Let's look at some of your constraints:

  • The users should be presented only with their own PII when using the system
  • Users should not be able to search for other users' PII
  • Users do not necessarily know or remember the ID (key) they have been assigned

Your scenario of 10 randomly permutted profile info doesn't look acceptable, especially if it reveals actual PII without authentication -- someone knowing the person will recognise it, for example, or they may validate a profile is real by cross-referencing against other leaked PII databases. It may well break data protection regulations.

It sounds like your organisation already provisioned users accounts to store their PII and keyed it with a globally unique ID. You will need to come up with an authentication system that will help your users to log in and access their provisioned information. This system should allow a variety of authentication scenarios since not all users will be able to use their assigned ID.

Log in using the globally unique ID

This is a common scenario with organisations, however not necessarily the easiest. Typically, before the user interacts for the first time with the online platform, the organisation will most probably have been in touch with them through other means.

If your organisation is in communication with the user through any means (e.g. email, or postal mail), it may be a good idea to proactively specify the globally unique ID, for example as a header, as this should help with the "forgetting the ID" problem. Knowing this information, the user should be able to request a temporary password being sent through the same channel to claim the provisioned account.

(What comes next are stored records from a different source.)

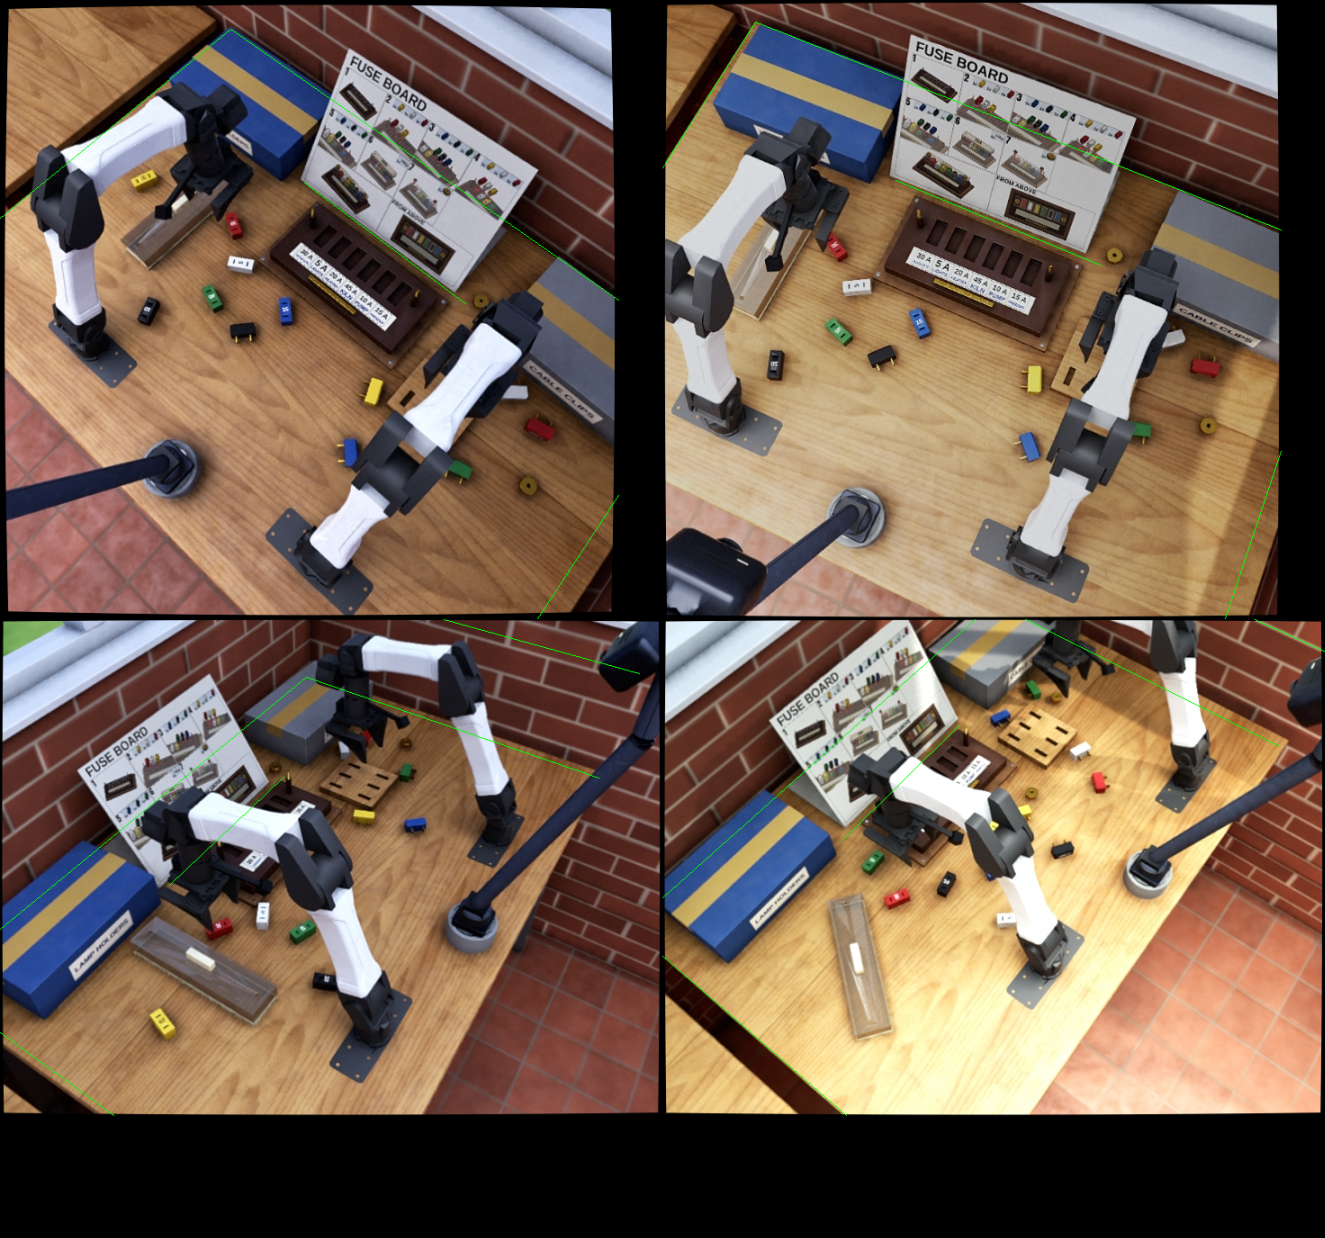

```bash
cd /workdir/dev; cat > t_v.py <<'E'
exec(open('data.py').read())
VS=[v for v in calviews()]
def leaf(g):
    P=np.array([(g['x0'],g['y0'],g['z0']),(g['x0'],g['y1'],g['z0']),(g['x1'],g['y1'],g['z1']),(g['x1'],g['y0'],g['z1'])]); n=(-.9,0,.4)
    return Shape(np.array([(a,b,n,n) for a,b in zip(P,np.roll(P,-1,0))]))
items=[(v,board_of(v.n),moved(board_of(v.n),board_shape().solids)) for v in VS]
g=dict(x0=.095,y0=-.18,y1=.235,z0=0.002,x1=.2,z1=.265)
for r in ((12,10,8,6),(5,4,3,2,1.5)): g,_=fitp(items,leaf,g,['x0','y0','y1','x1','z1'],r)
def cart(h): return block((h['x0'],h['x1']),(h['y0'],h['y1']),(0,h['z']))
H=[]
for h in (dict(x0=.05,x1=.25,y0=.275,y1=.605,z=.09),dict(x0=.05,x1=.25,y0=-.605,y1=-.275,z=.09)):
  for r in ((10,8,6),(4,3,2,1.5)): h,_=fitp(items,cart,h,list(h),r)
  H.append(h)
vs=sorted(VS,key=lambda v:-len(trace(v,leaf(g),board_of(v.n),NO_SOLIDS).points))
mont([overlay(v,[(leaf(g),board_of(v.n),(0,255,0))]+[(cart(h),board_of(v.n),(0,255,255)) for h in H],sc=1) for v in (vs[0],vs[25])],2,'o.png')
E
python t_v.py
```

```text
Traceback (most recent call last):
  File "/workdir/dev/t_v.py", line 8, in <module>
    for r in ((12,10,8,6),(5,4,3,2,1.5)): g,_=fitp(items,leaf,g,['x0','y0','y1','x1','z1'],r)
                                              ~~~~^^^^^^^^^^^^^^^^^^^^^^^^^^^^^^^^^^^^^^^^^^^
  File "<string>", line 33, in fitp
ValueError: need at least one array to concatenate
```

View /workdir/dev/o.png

The claiming process may include verifying the PII.

Log in using an email or a telephone number

Now, supposing that the users don't know their assigned globally unique ID, they should however know their own email address or phone number.

If a user inputs their phone number or email, you can search and match that against the database. If there is a match (i.e. the offline data gathering and digital entry worked without error), then you may send a temporary password to that same email address or phone number (e.g. as a text). It should be a safe bet to assume that they are personally in control of the email or phone number they have just entered in the system. The user may then enter this temporary password and proceed to verify and claim their user account.

You should not acknowledge any of the email address or phone number exist or don't exist in your database, however, and instead simply state an action would been taken should the entry be valid.

Some more thoughts

Now I understand I talked about "claiming a user account". I accept it can be a barrier for some users to create or otherwise possess yet again another user account and remember yet again another password, especially for something they'd log onto at most once a year. You may gauge the difficulty of requiring they set up a personal password to claim the account, but in the long run this may be beneficial -- I think the claiming process is more cumbersome than "normal" user account management, not to mention less secure.

Please note you would perhaps have to also think about a user support procedure, and hence a phone or other verification procedure.

On "temporary" passwords: you should decide if they need to be limited in time or if they'd only be deactivated once used the first time (one-time passwords).

I have also seen a process using the name and postal address as a form of identification, and the password would be sent in a letter at this address. Now I'm a bit less comfortable with this one, as it would require a manual intervention on the NGO side to assess the validity of the request -- the known name and address may differ with the information specified in the password request, so an operator should manually check if they plausibly match (i.e. different formatting, accents, etc...). This is open to human error, so I'm not recommending it, unless you have the resources and manpower to ensure it.